If you live in Los Angeles and haven’t heard about ink. these last few months, then you either don’t dine out at all or were hibernating through the winter. The restaurant was without a doubt, the most-anticipated opening of 2011, mainly because of Chef Michael Voltaggio, whom many know for being the season 6 winner of Top Chef. After stints at The Bazaar and The Dining Room at the Langham, he finally broke out on his own. And after seeing glimpses of the crazy ideas that he had from watching Top Chef,  I was really excited about what the chef can do without any restrictions. I went on Urbanspoon everyday after opening night to check for an opening, and made a reservation for late-October.

So even though I went to ink. all the way back in late-October with Ben and Lawrence, it’s taken so long for me to finally write about my dinner that night. That’s because I’ve been going back and forth for weeks regarding my final thoughts of the place. On one hand, the dishes were some of the most creative and groundbreaking ones I’ve ever had in my life. On the other hand, some of them just didn’t work for me. However, the ones that didn’t work failed gloriously in my opinion, and something can be said about that. Again, I know the photos really suck. Luckily KevinEats went the day after, so please refer to his post on how some of these dishes look like (since I’m sure we ordered off the same menu).

So the three of us were set on trying one of each dish on the menu. Apparently they changed up the serving policy there that week. Whereas before everything was to be shared like tapas, when we went they were doing it more on an individual-basis, where each dish would be placed in front of who ordered it – like a self-constructed tasting menu of sorts (but the portions remain the same I believe). No matter – we were still getting everything. So our server was nice enough to bring them out in order of menu listing, in sets of three (with the exception of dessert, where all four came out at the same time).

bigeye tuna, parsnip, sesame cream, grapefruit, soy gel ($15)

octopus and hiramasa, romaine hearts, fried caesar dressing ($16)

charred avocado, hen of the woods, whipped fish sauce, mushroom chicharron ($11)

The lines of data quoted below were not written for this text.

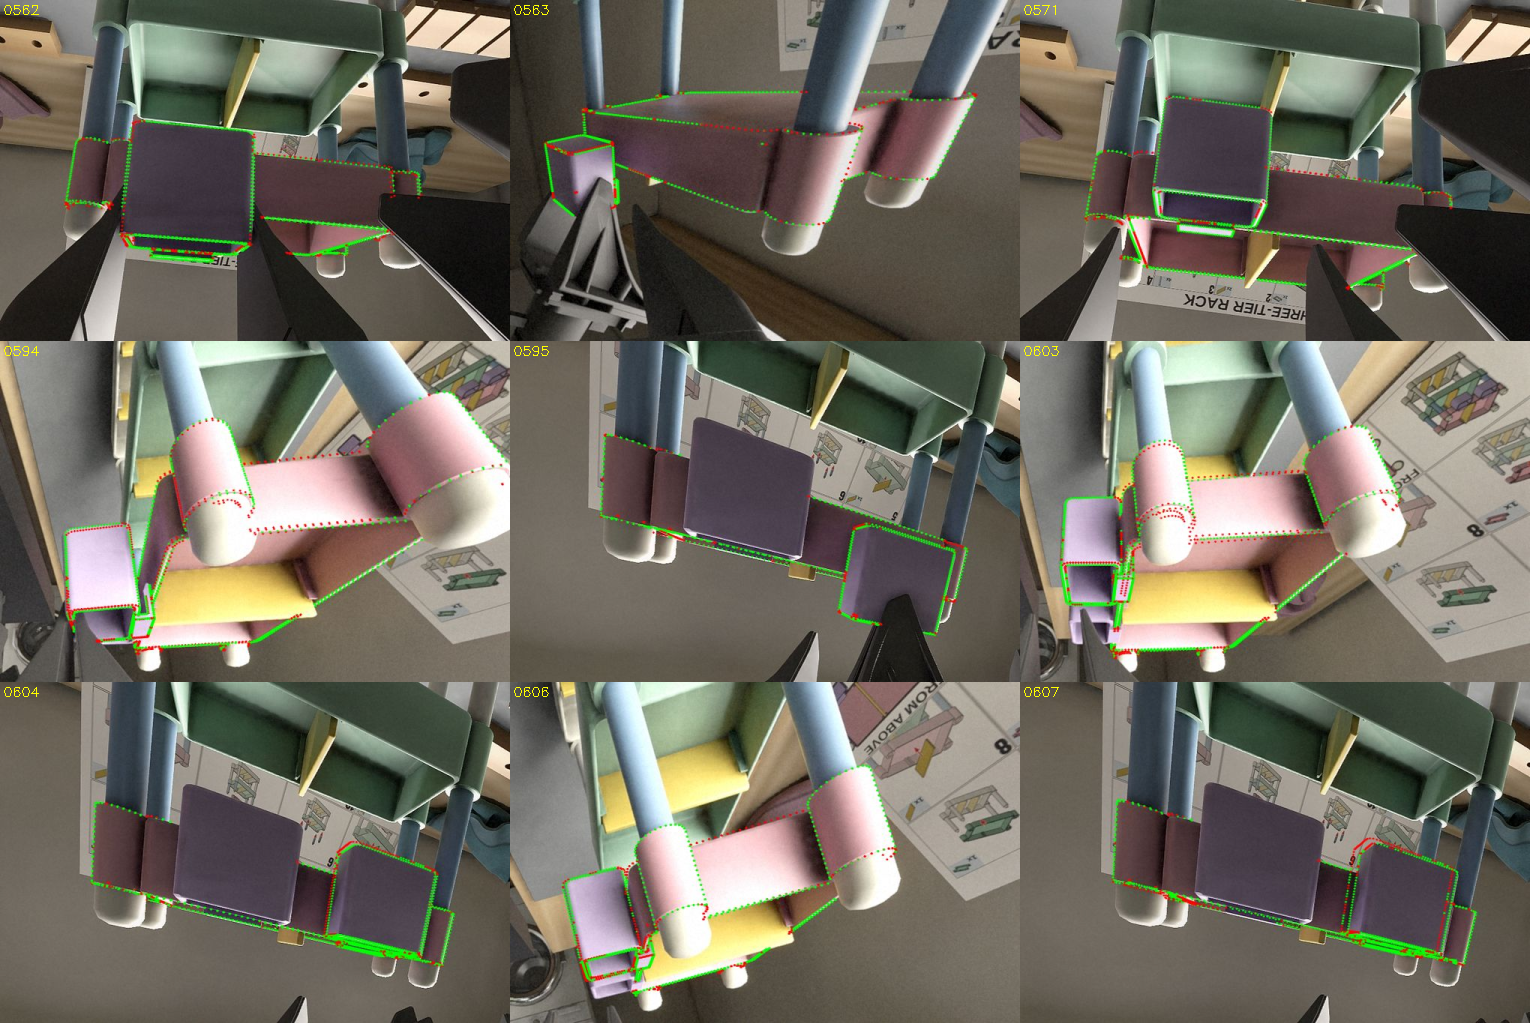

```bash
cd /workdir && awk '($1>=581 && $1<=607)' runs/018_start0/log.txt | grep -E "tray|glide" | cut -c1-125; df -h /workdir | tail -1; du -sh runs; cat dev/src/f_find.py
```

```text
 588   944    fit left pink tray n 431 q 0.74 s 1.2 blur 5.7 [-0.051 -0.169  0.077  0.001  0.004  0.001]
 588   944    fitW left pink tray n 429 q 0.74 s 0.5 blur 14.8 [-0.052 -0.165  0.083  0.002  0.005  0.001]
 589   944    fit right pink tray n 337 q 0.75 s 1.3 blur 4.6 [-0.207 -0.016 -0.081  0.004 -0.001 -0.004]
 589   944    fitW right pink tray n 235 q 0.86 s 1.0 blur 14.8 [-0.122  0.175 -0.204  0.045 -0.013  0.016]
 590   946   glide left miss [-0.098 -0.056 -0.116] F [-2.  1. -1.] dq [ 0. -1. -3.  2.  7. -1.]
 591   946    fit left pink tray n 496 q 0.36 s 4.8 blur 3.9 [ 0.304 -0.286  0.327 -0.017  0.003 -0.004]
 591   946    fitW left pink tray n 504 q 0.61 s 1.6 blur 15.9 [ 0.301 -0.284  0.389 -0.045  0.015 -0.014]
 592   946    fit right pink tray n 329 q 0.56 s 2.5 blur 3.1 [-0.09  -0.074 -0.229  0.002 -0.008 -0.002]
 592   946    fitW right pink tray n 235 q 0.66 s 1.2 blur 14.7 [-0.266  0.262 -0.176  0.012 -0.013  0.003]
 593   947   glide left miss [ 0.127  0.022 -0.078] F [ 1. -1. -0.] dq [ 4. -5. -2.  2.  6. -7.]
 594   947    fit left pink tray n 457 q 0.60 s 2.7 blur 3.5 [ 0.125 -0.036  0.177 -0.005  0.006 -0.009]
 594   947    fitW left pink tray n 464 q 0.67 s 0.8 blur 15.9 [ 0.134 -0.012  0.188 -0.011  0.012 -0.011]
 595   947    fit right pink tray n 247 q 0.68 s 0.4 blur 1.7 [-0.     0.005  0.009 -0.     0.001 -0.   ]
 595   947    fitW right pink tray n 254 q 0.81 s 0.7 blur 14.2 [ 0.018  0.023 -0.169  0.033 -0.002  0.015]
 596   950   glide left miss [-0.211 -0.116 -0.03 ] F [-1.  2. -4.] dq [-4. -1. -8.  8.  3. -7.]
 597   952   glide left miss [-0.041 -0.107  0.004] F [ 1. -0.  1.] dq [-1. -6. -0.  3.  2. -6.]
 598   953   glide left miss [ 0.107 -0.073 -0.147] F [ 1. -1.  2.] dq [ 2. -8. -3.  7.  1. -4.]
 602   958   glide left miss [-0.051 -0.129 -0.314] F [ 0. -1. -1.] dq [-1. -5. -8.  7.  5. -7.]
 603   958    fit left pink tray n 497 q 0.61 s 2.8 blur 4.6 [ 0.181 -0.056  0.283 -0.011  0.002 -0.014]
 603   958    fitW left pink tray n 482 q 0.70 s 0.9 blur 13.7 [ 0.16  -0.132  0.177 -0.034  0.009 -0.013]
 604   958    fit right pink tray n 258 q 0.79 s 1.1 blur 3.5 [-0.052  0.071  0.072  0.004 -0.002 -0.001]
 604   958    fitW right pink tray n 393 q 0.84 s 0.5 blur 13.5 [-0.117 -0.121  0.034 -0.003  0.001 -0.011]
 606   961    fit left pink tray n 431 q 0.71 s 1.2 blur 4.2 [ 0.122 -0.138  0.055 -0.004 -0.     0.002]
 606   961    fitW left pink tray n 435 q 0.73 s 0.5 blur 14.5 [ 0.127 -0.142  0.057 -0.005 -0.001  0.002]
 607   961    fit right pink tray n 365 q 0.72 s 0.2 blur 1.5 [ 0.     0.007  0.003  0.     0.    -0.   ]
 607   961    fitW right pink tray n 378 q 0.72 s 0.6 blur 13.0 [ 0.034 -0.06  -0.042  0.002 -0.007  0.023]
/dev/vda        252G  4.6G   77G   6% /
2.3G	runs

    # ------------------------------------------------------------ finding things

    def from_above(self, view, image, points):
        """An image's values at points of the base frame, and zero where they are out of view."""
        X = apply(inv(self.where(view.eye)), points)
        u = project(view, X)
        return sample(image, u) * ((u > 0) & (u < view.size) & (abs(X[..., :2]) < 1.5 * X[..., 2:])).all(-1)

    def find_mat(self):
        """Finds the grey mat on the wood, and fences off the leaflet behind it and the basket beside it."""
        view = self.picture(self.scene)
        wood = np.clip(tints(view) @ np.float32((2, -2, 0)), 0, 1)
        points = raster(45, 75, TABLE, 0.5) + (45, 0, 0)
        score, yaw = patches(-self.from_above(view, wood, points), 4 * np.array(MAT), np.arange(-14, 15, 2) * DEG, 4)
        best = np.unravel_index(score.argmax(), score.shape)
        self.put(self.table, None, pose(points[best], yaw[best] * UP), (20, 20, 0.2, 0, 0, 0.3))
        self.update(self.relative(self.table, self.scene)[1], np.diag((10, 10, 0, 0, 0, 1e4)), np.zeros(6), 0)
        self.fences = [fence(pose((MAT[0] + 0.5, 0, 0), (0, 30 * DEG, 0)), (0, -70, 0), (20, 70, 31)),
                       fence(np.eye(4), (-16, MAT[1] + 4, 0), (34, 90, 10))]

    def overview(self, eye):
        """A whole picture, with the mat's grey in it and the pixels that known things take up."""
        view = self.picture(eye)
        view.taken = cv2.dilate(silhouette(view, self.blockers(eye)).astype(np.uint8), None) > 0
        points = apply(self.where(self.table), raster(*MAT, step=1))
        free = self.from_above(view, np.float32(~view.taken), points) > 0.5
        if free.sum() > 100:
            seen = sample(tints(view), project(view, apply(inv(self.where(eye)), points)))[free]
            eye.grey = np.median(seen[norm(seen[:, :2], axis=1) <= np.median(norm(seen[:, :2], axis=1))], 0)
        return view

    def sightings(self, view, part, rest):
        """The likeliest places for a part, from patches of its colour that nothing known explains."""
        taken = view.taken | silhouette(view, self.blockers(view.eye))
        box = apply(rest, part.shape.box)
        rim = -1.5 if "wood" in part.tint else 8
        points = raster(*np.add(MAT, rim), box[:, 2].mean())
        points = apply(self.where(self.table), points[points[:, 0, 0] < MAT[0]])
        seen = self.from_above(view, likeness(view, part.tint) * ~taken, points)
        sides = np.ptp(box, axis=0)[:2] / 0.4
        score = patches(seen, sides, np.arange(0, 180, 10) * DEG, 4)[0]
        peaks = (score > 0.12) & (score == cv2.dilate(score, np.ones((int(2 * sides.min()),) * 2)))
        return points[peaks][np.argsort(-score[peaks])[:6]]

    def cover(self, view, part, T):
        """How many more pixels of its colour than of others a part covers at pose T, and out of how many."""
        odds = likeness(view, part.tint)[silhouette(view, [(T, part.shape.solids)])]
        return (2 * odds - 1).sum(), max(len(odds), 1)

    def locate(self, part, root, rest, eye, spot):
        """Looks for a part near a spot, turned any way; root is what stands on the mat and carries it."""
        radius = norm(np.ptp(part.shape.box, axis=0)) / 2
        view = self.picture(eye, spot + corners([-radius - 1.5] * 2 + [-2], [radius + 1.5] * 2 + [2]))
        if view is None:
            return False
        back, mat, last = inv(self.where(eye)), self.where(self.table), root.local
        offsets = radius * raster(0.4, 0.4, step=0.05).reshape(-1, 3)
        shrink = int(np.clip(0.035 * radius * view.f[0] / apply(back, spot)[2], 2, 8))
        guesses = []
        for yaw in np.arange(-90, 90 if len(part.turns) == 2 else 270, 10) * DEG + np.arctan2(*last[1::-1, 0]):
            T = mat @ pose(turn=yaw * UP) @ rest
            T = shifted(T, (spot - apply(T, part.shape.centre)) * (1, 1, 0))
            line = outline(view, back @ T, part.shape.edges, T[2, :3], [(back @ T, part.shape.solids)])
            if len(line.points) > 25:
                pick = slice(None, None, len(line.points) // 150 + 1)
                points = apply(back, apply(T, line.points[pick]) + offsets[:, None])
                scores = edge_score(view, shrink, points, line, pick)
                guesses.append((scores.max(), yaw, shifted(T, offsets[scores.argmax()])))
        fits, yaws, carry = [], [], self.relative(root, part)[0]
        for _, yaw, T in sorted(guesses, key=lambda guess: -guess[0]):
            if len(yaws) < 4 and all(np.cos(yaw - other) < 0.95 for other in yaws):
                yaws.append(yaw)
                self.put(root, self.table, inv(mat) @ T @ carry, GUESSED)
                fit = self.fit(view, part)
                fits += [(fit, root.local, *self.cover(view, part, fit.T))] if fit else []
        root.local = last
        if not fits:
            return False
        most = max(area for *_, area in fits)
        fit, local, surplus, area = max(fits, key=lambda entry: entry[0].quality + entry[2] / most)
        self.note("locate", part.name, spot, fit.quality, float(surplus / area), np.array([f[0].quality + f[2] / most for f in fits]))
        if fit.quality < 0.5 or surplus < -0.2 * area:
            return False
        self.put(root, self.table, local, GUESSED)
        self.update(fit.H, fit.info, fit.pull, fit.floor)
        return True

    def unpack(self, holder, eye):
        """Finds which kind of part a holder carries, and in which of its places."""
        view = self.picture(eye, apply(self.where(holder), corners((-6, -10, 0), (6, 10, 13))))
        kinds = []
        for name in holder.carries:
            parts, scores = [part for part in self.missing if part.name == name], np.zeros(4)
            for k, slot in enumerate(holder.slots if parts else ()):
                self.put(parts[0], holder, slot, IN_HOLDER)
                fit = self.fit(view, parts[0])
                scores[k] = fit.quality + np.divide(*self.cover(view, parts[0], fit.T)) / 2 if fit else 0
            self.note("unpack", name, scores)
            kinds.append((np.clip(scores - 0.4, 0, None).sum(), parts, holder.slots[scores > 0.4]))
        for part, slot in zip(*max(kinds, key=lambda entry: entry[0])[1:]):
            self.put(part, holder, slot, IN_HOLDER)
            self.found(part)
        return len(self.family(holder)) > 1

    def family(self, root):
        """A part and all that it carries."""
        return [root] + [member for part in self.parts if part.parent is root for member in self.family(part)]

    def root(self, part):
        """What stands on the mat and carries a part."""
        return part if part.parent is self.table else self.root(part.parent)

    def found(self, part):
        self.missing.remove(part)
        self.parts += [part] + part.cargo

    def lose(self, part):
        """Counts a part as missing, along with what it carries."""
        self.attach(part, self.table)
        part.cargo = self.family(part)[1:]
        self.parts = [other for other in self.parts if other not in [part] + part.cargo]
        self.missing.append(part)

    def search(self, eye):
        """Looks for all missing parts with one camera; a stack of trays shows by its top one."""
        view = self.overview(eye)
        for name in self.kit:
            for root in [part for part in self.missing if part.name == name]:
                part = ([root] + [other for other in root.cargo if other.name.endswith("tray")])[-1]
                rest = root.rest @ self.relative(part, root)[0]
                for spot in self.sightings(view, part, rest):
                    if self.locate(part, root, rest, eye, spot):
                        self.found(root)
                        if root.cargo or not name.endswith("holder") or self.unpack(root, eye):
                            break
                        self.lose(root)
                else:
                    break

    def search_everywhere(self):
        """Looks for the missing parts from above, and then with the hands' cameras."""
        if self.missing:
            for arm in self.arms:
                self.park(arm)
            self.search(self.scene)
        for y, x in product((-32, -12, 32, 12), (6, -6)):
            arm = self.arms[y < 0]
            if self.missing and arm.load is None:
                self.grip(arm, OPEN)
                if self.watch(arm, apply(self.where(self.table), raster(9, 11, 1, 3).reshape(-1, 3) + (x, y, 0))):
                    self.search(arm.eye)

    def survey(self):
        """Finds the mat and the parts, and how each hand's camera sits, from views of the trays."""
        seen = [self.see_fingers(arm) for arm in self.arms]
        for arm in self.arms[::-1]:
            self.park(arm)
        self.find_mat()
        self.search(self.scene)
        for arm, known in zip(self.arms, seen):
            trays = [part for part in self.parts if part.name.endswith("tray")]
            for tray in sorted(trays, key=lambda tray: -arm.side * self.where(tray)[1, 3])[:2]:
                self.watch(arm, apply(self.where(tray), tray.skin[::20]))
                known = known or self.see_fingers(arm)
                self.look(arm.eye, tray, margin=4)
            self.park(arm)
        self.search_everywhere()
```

The first threesome were just downright amazing. Probably the strongest threesome presented to us, if I had to choose. The tuna tartare was fresh and the cream and grapefruit played off each other very well. The octopus and hiramasa was like a seafood caesar salad, but with the dressing oozing out of the fried cubes – delicious. And the avocado dish was fun to eat with the fish sauce. I didn’t pay close attention to the dish description before we received it, and I had the hardest time thinking of what the whipped sauce was. Only Chef Voltaggio can pull of such wacky flavor and texture combinations.

kale, burrata, pumpkin seeds, pumpkin preserves, yuzu ($12)

brussels sprouts, pig ears, house-cured lardo, apple ($10)

spaghetti, giant squid, squash, hazelnut-ink pesto, piment d’espelette ($14)

The second threesome was strong as well. I might sound like a girl who goes to the farmer’s market every week, but I’ve really come around to kale. The pumpkin preserves and yuzu was another example of Chef Voltaggio’s ability to mix and match two flavors that seem to contrast. The brussels sprouts and pig ears were an awesome combination. The squid spaghetti, however, was a bit underwhelming in my opinion. Cute idea with the squid as the noodles, but was a bit too crunchy, and the flavors felt muted after such strongly-flavored dishes that preceded it.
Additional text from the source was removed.